Florian Thamm

Dr.-Ing. Florian Thamm

Researcher

Department of Computer Science
Chair of Computer Science 5 (Pattern Recognition)

Room: Room 04.133
Martensstr. 3
91058 Erlangen

Office hours

Each week Mo, Tu,

Please do not call me in the office. Write me an E-Mail instead 🙂

 

Wanna’ see how we synthesized 57 300 000 000 (!) patients out of 151?

 

Check out our most recent work “Building Brains” [arXiv] accepted at MICCAI to see how we pushed the detection of LVOs even further! Open the Projects tab below ; )

Projects

Building Brains aka The Sandwich Method

Building Brains: Subvolume Recombination for Data Augmentation in Large Vessel Occlusion Detection

Ischemic strokes are often caused by large vessel occlusions (LVOs), which can be visualized and diagnosed with Computed Tomography Angiography scans. As time is brain, a fast, accurate and automated diagnosis of these scans is desirable. Human readers compare the left and right hemispheres in their assessment of strokes. A large training data set is required for a standard deep learning-based model to learn this strategy from data. As labeled medical data in this field is rare, other approaches need to be developed. To both include the prior knowledge of side comparison and increase the amount of training data, we propose an augmentation method that generates artificial training samples by recombining vessel tree segmentations of the hemispheres or hemisphere subregions from different patients.

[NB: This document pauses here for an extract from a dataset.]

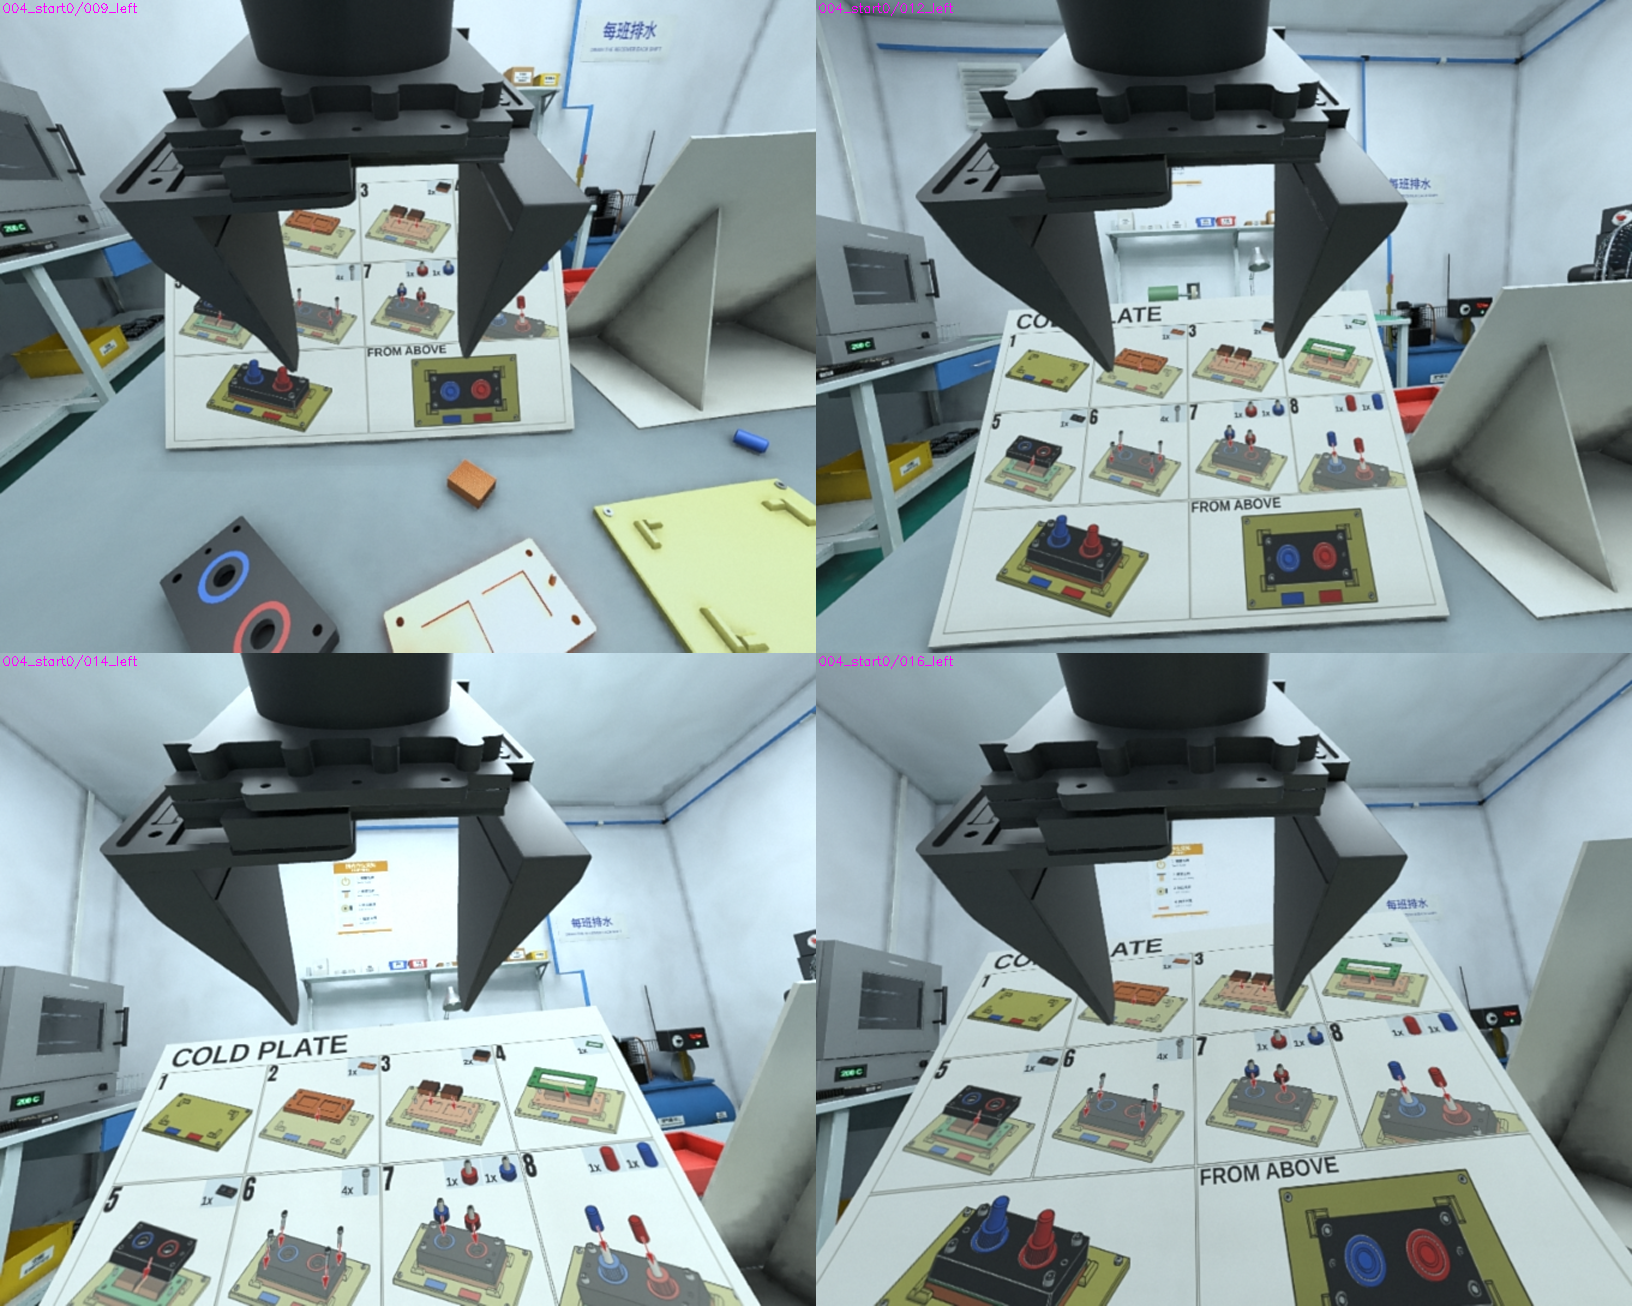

The subregions cover vessels commonly affected by LVOs, namely the internal carotid artery (ICA) and middle cerebral artery (MCA). In line with the augmentation scheme, we use a 3D-DenseNet fed with task-specific input, fostering a side-by-side comparison between the hemispheres. Furthermore, we propose an extension of that architecture to process the individual hemisphere subregions. All configurations predict the presence of an LVO, its side, and the affected subregion. We show the effect of recombination as an augmentation strategy in a 5-fold cross validated ablation study. We enhanced the AUC for patient-wise classification regarding the presence of an LVO of all investigated architectures. For one variant, the proposed method improved the AUC from 0.73 without augmentation to 0.89. The best configuration detects LVOs with an AUC of 0.91, LVOs in the ICA with an AUC of 0.96, and in the MCA with 0.91 while accurately predicting the affected side.

https://arxiv.org/pdf/2205.02848.pdf 

SyNCCT

Can you tell which one is fake?

No? Don’t worry*, radiologists neither can 😉 Check out our most recent work “SyNCCT” published at MICCAI to see how we synthesized CT images from angiography scans.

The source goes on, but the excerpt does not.